Day 2 - The Emacs Real estate
The Emacs Real estate.
This is about the screen organization of emacs, how the text is placed and how the screen is drawn for the editor, this is about telling you how the things in #emacs as they are, and why they are important this way. Though, i should have started understanding it and writng it down on Day 1, but understanding the key contol is equally important to me, if I did not had learned about it, I surely would have faced difficulty closing my emacs and moving around. Now let me just try to see how much I am understanding about the screen here and how well I can put it in my words. :) ofcourse it is not a tech doc, but this my 30 Days challenege to learn more about emacs and understand emacs for good.
I would be mainly using a lot of images compared to lot of writing that, understanding the screen can better be understood by rightly poining to the correct area.
The Screen
Double clicking on the emacs icon does open up a GUI window and similarly typing it on command prompt from withing an X Windows system, I get the emacs as an editor with full flesh and bones, i actually means as an GUI application, like we see for other editors. And when I do same while I am on the command prompt with no X support, or with -nw or -t (with emacsclient, will write more about this in coming days.) i get the emacs taking up my entire terminal screen. We will call these frames and emace behaves almost similar in both these frames. It normally starts with just one frame, but many frames can be created.

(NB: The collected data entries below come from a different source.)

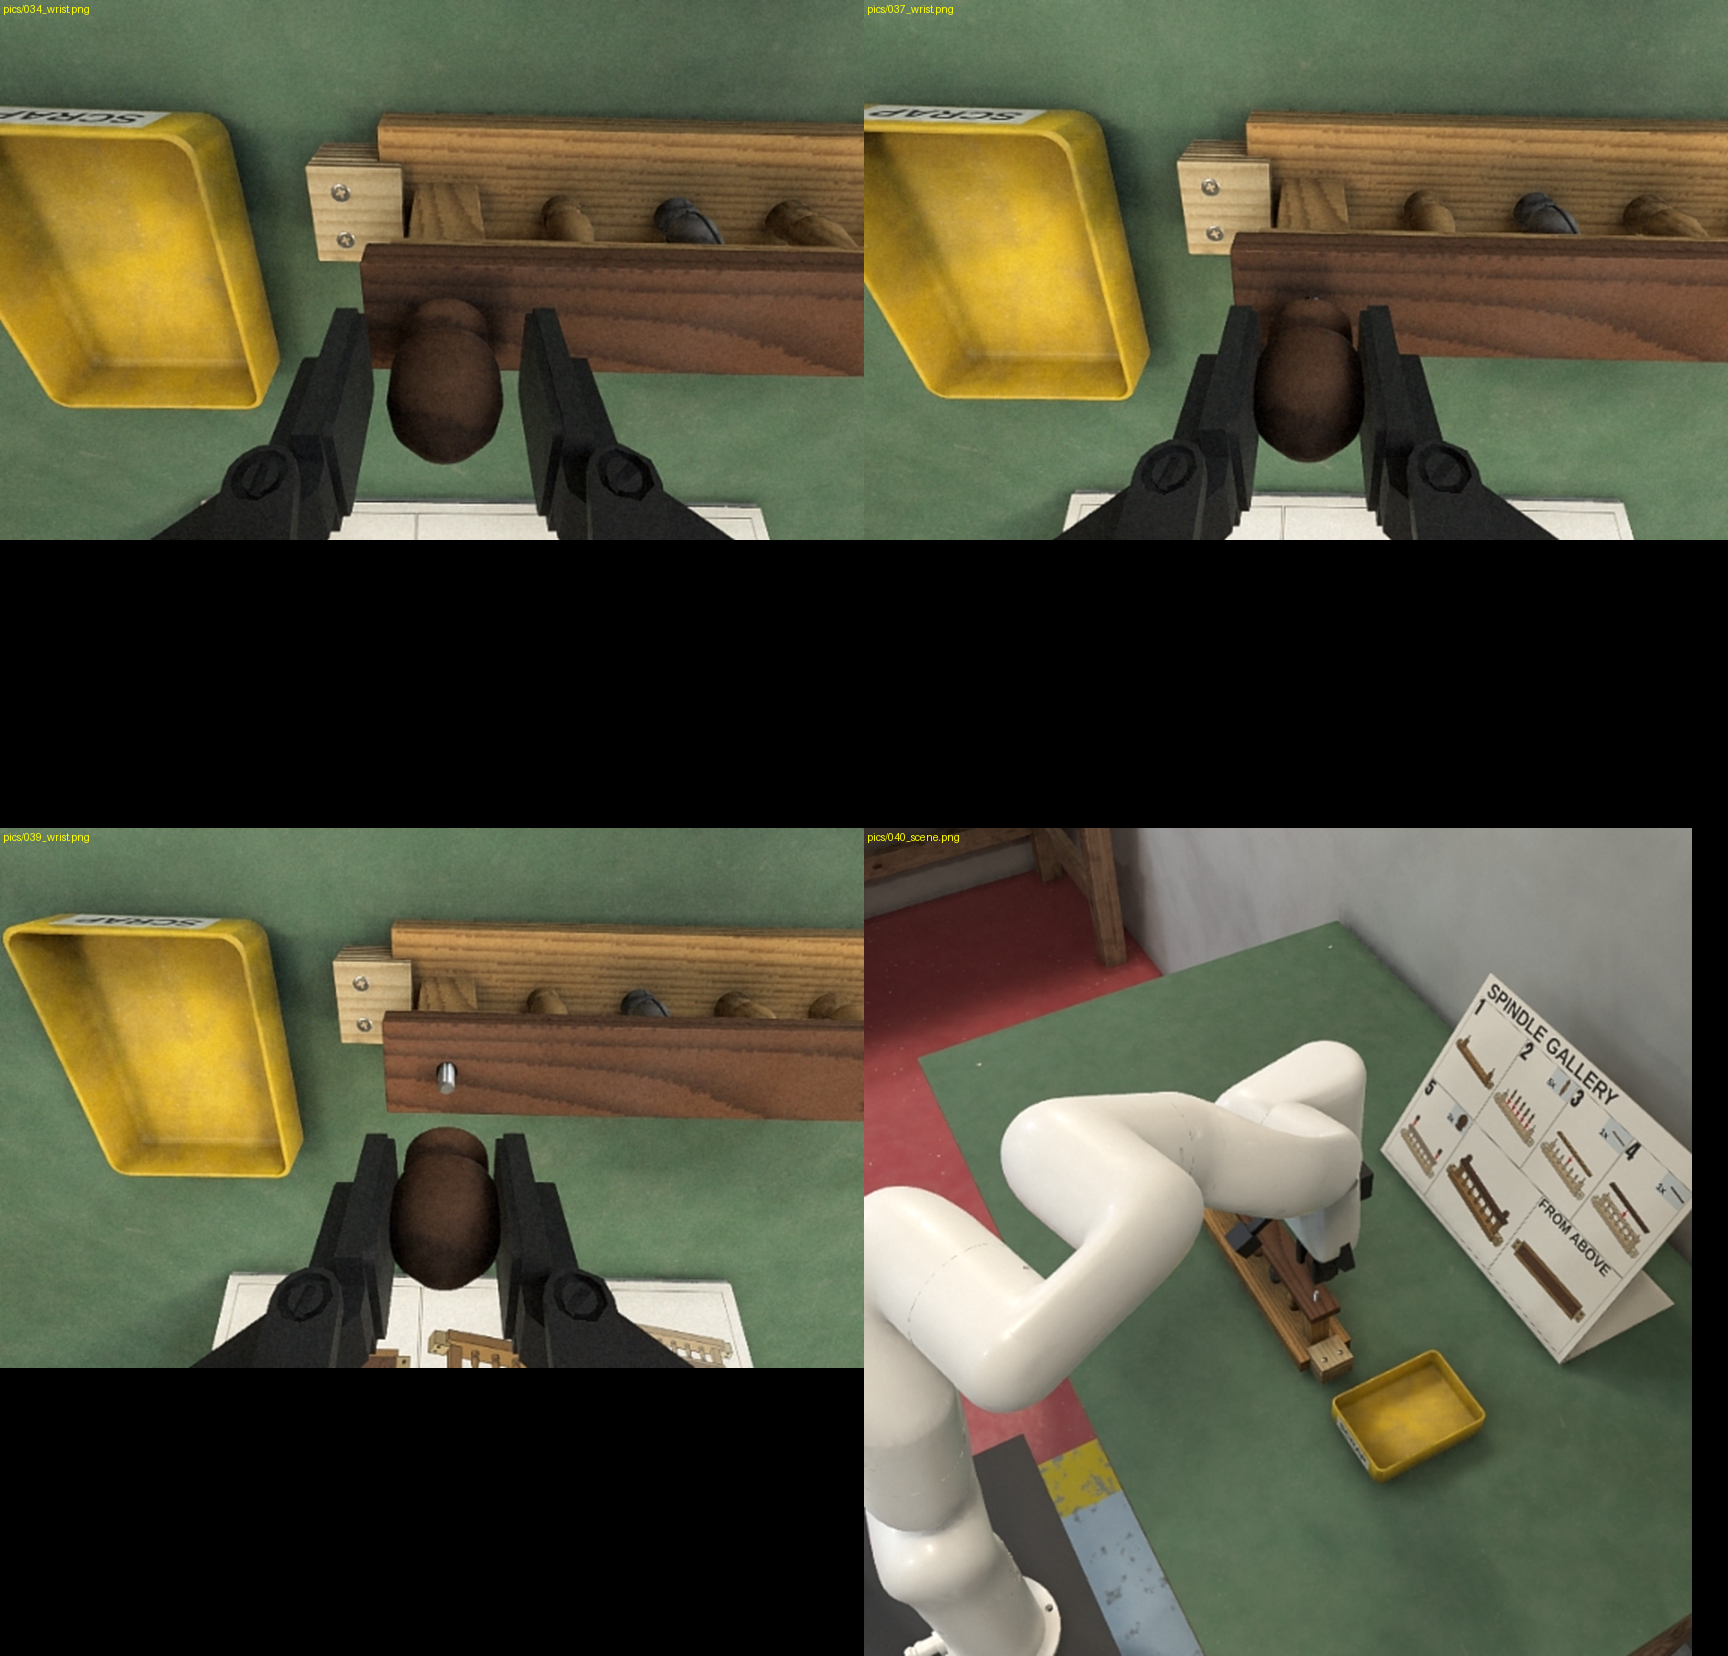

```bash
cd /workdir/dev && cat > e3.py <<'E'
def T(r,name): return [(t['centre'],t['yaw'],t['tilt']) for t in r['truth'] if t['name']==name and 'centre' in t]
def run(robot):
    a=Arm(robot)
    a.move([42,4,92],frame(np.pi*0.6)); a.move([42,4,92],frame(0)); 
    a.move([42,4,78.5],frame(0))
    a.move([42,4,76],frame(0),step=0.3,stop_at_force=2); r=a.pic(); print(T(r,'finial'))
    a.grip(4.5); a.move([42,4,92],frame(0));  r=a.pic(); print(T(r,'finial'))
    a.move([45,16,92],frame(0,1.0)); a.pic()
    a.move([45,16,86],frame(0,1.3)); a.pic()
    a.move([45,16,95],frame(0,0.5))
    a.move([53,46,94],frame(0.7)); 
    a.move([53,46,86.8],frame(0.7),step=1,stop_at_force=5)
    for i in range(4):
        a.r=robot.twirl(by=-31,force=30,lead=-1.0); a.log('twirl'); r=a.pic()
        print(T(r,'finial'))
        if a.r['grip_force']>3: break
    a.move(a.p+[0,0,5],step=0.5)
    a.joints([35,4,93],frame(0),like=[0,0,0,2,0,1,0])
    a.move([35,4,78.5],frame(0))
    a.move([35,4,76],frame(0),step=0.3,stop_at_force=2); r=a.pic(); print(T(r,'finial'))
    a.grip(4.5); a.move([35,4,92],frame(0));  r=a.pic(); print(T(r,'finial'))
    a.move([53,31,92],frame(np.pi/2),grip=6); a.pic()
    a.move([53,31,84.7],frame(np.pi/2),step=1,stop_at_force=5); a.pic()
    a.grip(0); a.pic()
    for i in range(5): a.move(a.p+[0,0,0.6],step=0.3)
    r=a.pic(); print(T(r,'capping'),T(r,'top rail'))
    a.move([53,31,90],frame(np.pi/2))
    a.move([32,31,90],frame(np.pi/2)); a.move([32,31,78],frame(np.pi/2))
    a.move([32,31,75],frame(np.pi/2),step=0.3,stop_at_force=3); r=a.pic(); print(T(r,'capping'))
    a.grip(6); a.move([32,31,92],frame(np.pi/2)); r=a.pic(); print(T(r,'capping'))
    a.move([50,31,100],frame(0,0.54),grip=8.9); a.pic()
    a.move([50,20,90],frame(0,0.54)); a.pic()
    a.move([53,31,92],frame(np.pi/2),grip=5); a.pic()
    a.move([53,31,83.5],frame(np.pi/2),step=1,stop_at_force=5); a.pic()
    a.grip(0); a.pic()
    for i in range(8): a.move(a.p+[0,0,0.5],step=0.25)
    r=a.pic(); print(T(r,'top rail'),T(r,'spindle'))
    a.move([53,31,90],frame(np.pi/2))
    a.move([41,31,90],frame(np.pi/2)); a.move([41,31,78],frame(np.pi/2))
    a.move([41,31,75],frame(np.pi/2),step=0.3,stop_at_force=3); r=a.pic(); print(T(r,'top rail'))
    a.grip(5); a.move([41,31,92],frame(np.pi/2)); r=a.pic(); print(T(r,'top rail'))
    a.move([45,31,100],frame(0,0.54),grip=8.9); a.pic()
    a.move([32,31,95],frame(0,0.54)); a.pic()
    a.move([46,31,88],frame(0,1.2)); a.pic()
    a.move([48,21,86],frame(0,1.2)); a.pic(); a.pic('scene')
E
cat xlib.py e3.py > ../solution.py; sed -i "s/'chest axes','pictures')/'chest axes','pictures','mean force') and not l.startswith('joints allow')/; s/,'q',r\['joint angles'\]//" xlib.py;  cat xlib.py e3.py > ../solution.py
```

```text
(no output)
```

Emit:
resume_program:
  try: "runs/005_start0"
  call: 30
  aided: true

Each frame consist of several distinct regions. as shown in the picture below.
The emacs frame consist of these important segments
Point: Where editing takes place
The place where the cusrsor is present is called as the point in a multiple windows emacs in GUI, the point can be moved by clicking the mouse in the respective region, the active window will have the curson as solid block and will appear to be on the cursor. While working with several buffers each buffer has its own valur for point.
Echo area: Where the commands and messages appear at bottom of the frame.
if you pause for more than a second in the middle of the command, you can see your commands being echoed in the echo area. it also shows you the error message when the command fails. The messages displayed in the echo area are generally saved in the special buffer calles as Messages
Mode Line: Understanding the mode line.
At the bottom of every window there is a mode line. The text displayed on the mode line has the following format cs:ch-fr buf pos line (major minor)
o cs display the character set.
'-' | implicate no special character set. see [Coding System](http://www.gnu.org/software/emacs/manual/html_mono/emacs.html#Coding-Systems) |
'=' | means no coversion, and used for files with no textual data |
'1' | ISO Latin-1, other characters represent various coding system |
o ch this usually show 2 dashes
(–) | if the buffer is unmodified. |
(\*\*) | if the buffer is modified. |
'%\*' | for read only buffer if modified. |
'%%' | otherwise, i.e read only buffer and not modified. |
'-' | displayed after ch, if the directory is local. |
'@' | if the directory if buffer is on remote macine is shows @. |
o fr is the selected frame name, default is F1
o buf usually the name of the file or the buffer.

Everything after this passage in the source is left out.